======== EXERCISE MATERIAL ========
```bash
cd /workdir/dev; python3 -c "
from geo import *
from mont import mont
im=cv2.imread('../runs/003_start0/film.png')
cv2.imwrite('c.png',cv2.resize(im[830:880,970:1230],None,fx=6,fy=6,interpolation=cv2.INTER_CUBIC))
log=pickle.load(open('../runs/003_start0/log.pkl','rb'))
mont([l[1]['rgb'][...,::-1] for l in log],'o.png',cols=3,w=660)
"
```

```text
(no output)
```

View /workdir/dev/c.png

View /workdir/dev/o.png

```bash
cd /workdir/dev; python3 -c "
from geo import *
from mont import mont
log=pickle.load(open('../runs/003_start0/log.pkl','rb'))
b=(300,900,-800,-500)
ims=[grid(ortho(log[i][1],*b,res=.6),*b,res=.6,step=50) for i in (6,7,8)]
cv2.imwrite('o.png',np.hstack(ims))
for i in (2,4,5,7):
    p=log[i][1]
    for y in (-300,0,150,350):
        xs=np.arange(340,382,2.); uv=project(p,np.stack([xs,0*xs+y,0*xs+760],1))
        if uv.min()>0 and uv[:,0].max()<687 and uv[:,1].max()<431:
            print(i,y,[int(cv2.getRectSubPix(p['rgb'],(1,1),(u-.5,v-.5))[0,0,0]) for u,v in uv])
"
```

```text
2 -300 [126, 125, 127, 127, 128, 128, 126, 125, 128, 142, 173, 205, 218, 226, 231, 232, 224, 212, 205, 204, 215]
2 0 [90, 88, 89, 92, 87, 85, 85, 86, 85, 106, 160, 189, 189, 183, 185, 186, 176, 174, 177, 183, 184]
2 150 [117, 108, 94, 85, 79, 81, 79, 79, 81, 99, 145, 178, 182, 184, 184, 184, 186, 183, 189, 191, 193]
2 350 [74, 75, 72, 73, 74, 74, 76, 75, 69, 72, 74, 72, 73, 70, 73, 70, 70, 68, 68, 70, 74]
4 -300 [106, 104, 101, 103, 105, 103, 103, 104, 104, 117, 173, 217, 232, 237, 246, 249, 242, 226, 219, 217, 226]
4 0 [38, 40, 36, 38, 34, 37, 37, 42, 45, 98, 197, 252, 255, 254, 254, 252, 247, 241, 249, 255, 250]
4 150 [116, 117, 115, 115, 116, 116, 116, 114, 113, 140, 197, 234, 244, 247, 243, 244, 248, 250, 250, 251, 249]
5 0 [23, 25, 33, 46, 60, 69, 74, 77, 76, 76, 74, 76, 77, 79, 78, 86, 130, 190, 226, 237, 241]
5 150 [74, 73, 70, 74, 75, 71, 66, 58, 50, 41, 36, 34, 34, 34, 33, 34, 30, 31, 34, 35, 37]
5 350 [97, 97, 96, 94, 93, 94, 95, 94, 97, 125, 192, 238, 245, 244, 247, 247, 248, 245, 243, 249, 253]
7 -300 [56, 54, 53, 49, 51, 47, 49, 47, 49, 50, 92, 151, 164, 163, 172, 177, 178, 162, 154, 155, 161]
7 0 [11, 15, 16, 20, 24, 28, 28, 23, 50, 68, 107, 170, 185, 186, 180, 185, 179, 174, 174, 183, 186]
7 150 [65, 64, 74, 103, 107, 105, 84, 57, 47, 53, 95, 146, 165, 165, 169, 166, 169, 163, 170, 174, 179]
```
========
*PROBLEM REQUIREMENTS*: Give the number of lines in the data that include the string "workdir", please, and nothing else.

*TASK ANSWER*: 4